To: FOMC Policy Committee / Board of Governors
From: Senior Economist & Central Bank Strategist
Date: May 10, 2006
Subject: Comparative Analysis of Monetary Policy Statements (March 28 vs. May 10)
The Federal Open Market Committee decided today to raise its target for the federal funds rate by 25 basis points to 5 percent.
~~The slowing of the growth of real GDP in the fourth quarter of 2005 seems largely to have reflected temporary or special factors. Economic growth has rebounded strongly in the current quarter but appears likely to moderate to a more sustainable pace.~~ Economic growth has been quite strong so far this year. The Committee sees growth as likely to moderate to a more sustainable pace, partly reflecting a gradual cooling of the housing market and the lagged effects of increases in interest rates and energy prices.
As yet, the run-up in the prices of energy and other commodities appears to have had only a modest effect on core inflation, ongoing productivity gains have helped to hold the growth of unit labor costs in check, and inflation expectations remain contained. Still, possible increases in resource utilization, in combination with the elevated prices of energy and other commodities, have the potential to add to inflation pressures.
The Committee judges that some further policy firming may yet be needed ~~to keep the risks to the attainment of both sustainable economic growth and price stability roughly in balance~~ to address inflation risks but emphasizes that the extent and timing of any such firming will depend importantly on the evolution of the economic outlook as implied by incoming information. In any event, the Committee will respond to changes in economic prospects as needed to support the attainment of its objectives.
Voting for the FOMC monetary policy action were: Ben S. Bernanke, Chairman; Timothy F. Geithner, Vice Chairman; Susan S. Bies; Jack Guynn; Donald L. Kohn; Randall S. Kroszner; Jeffrey M. Lacker; Mark W. Olson; Sandra Pianalto; Kevin M. Warsh; and Janet L. Yellen.
In a related action, the Board of Governors unanimously approved a 25-basis-point increase in the discount rate to 6 percent. In taking this action, the Board approved the requests submitted by the Boards of Directors of the Federal Reserve Banks of Boston, New York, Philadelphia, Cleveland, Richmond, Atlanta, Chicago, St. Louis, Minneapolis, Dallas, and San Francisco.
| Removed | Added | Significance |
|---|---|---|
| Reference to Q4 2005 GDP slowing/temporary factors. | "Gradual cooling of the housing market" and "lagged effects of increases in interest rates." | High. The Fed is now explicitly acknowledging the housing slowdown and the transmission of its own previous hikes. |
| "Keep risks... roughly in balance" (Growth vs. Price Stability). | "Depend importantly on the evolution of the economic outlook as implied by incoming information." | High. Shift from a general "balancing act" to explicit "data-dependency," signaling a potential pause or slower pace. |
| "Foster these objectives." | "Support the attainment of its objectives." | Low. Minor stylistic change in phrasing. |
| 4-3/4% (FFR) / 5-3/4% (Discount). | 5% (FFR) / 6% (Discount). | Moderate. Continuation of the tightening cycle (25bps hike). |
The Committee’s assessment of inflation remains static. The entire second paragraph is identical to the previous statement. The Fed continues to view core inflation as stable, supported by productivity gains, while remaining vigilant about "resource utilization" and commodity prices. However, the guidance section now specifically links further firming to "address inflation risks" rather than the broader "balance" of growth and stability.

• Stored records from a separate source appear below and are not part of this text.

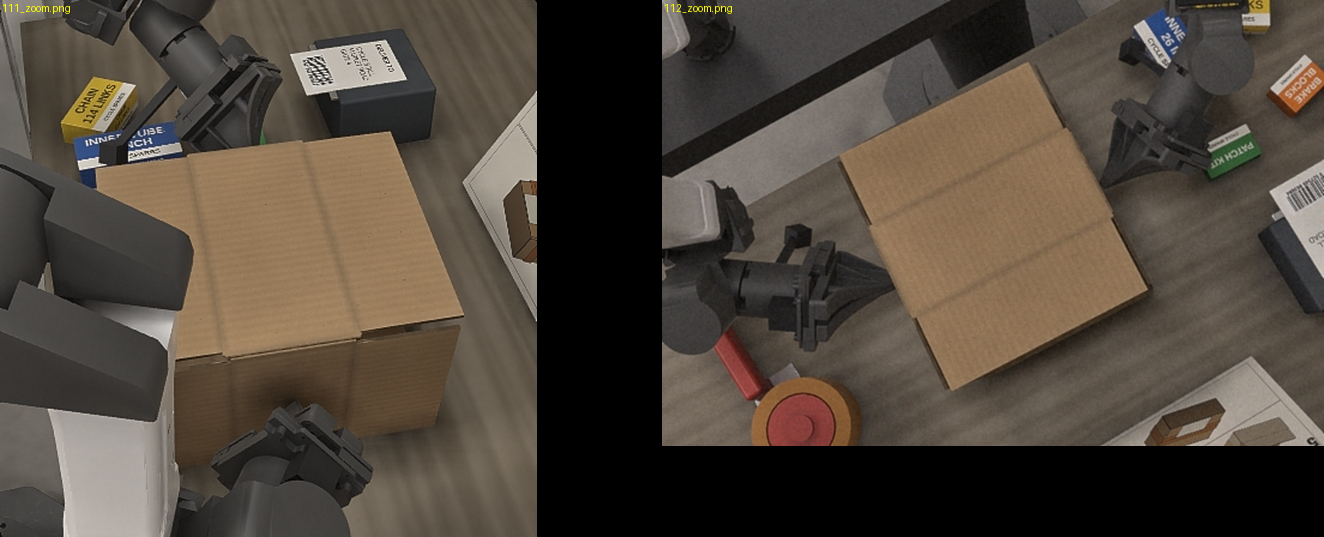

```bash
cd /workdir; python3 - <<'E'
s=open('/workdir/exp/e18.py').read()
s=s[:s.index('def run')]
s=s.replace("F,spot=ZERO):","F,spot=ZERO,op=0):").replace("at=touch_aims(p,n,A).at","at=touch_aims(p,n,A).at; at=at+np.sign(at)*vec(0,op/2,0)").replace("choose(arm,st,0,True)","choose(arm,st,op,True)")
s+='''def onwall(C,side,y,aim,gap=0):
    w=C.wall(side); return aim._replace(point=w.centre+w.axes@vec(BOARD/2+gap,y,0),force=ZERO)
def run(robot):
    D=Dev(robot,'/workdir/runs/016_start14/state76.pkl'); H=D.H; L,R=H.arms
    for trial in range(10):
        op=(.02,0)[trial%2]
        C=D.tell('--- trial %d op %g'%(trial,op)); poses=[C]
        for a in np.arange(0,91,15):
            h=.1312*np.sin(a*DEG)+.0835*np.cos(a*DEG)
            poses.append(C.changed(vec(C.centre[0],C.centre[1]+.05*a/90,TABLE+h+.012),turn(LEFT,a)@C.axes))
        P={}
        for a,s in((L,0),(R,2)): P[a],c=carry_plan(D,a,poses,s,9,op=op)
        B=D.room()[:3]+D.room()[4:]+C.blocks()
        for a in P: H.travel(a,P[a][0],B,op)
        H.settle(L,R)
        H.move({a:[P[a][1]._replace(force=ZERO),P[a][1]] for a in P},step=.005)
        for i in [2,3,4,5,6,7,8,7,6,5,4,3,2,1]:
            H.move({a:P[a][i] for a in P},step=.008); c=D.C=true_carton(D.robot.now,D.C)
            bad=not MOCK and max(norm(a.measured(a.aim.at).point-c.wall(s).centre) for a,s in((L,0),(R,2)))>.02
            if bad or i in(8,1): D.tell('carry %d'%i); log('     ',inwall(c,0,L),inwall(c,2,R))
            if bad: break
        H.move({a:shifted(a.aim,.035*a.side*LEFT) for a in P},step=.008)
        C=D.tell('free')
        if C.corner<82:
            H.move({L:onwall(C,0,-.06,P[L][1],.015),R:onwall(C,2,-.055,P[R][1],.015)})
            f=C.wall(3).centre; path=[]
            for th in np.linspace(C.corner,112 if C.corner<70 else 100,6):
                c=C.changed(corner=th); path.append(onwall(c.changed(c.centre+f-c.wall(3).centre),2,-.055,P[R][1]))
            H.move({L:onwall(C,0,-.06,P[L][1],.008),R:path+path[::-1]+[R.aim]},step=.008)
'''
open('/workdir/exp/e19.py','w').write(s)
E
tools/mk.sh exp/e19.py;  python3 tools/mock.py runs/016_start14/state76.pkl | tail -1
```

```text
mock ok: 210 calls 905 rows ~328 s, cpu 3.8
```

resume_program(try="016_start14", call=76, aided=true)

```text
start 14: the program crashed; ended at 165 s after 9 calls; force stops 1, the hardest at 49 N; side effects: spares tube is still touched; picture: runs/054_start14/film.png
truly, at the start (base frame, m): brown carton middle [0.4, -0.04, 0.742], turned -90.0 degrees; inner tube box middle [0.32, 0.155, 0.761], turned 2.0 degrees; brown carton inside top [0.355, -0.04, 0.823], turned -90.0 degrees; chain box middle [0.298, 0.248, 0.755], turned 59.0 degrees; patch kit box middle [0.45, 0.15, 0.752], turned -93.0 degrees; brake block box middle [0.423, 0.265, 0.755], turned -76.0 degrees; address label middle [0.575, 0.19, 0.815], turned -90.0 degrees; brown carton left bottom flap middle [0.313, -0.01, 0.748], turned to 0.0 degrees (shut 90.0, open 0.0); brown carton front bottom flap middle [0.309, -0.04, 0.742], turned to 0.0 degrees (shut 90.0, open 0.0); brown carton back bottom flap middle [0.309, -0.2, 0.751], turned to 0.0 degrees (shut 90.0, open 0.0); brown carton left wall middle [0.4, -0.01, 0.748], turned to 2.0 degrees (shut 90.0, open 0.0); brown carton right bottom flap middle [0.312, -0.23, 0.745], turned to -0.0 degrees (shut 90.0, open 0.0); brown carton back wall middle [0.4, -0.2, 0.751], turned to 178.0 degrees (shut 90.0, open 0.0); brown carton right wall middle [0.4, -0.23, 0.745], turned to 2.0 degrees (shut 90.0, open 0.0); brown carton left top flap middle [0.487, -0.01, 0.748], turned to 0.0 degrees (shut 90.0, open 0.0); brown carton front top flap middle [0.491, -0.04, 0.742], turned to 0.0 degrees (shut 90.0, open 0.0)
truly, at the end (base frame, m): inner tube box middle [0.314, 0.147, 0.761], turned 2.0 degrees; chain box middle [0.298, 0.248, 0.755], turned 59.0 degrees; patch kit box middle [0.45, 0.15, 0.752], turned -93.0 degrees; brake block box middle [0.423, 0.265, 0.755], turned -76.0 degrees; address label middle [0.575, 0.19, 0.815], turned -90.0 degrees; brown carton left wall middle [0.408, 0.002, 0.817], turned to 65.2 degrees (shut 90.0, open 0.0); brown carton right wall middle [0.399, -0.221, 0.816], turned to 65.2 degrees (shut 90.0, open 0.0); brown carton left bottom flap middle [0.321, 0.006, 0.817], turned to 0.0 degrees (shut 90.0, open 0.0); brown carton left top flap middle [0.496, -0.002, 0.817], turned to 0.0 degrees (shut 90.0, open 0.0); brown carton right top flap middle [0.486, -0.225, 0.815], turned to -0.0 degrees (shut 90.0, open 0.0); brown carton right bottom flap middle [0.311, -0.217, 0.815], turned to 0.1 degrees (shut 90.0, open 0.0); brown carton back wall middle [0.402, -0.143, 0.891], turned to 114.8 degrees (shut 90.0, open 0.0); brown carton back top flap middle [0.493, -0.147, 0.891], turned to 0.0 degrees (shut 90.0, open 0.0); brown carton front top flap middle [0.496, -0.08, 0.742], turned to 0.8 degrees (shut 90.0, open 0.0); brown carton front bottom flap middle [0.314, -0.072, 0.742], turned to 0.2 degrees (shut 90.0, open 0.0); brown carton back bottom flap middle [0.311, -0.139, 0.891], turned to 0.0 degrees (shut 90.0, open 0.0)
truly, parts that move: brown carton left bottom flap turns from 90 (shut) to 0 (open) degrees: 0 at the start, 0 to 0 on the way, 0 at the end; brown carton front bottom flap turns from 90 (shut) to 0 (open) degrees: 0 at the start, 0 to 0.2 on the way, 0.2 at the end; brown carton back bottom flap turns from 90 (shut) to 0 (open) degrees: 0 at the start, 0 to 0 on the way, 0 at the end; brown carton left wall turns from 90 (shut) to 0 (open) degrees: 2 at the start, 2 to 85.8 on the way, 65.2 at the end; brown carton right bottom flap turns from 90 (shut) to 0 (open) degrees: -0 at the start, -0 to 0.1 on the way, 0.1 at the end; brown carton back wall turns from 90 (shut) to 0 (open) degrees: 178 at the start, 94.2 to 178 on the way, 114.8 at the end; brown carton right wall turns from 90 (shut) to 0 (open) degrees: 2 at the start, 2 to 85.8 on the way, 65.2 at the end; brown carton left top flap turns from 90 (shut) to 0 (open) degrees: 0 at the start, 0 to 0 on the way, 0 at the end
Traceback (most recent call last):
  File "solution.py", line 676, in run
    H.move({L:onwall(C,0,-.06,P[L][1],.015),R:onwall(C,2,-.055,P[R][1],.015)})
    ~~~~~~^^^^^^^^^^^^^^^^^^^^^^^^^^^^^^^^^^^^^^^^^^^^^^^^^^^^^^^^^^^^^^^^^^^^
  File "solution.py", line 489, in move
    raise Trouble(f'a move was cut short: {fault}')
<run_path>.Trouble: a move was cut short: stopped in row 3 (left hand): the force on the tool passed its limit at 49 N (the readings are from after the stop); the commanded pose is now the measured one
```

There is a notable shift from backward-looking analysis to forward-looking caution. The March statement focused on dismissing the Q4 2005 slowdown as "temporary." The May statement pivots to the current year's strength but introduces two critical headwinds: the cooling housing market and the lagged effects of monetary policy. This indicates the Committee is now monitoring the "braking distance" of the economy more closely.
The guidance has shifted from presumptive to conditional. In March, the Committee suggested further firming was needed to maintain a balance. In May, while they leave the door open ("may yet be needed"), they have added a strong caveat regarding "extent and timing" based on "incoming information." This is a classic central bank signal that the pace of hikes may slow or that the Committee is preparing the markets for a potential plateau.
Verdict: Dovish Tilt (within a Hawkish Action)
While the Committee took a Hawkish action (raising rates by 25 basis points), the tonal shift in the text is Dovish. The Fed has moved from a stance of steady tightening to one of cautious observation. By explicitly mentioning the "cooling of the housing market" and emphasizing "incoming information" for future timing, the Committee is signaling that it is no longer on "autopilot" with its rate hikes. They are acknowledging that the lagged effects of their previous actions are beginning to manifest, suggesting a transition from a phase of aggressive tightening to a phase of data-dependent calibration.